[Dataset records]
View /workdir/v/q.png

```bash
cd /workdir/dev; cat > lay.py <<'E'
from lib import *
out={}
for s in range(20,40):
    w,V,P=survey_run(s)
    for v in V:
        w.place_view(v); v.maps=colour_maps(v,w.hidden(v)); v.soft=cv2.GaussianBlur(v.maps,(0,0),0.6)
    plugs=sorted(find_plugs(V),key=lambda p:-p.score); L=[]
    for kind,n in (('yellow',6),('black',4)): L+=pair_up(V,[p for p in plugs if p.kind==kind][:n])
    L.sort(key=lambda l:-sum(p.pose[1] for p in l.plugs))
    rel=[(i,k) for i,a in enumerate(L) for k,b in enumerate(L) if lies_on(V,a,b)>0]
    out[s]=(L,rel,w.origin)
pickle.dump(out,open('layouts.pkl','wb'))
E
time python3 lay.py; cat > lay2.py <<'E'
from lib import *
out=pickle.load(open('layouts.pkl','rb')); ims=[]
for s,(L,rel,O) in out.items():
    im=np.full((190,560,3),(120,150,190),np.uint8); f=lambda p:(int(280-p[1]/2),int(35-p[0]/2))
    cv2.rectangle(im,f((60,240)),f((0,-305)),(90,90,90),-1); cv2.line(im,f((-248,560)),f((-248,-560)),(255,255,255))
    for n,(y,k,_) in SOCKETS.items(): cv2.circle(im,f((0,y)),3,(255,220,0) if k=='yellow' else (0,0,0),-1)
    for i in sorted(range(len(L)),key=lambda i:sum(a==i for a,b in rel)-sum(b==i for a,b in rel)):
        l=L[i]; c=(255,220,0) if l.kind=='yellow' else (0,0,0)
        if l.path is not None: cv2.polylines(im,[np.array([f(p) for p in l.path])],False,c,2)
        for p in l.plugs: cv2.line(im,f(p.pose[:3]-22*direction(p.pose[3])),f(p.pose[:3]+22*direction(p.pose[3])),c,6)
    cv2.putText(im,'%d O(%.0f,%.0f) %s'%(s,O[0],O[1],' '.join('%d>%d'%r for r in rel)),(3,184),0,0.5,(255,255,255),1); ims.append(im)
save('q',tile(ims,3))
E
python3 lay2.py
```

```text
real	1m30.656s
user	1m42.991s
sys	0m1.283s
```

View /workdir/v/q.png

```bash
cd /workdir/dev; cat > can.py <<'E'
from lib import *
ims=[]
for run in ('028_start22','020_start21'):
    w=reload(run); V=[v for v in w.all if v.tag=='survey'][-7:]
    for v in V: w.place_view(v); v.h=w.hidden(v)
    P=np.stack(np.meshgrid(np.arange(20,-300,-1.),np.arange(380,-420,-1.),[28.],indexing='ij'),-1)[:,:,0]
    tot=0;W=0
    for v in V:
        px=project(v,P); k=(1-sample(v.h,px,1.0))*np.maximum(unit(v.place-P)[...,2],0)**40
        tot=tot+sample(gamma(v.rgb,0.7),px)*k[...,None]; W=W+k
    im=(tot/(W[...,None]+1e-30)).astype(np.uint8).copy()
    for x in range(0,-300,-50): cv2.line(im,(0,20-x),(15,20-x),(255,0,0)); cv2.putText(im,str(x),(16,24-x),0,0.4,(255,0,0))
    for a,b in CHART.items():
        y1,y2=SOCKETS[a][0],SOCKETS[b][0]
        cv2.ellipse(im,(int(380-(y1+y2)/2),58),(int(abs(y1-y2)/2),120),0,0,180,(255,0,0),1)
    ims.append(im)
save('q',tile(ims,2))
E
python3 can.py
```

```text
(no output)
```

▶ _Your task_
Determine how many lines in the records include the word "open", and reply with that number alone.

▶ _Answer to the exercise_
2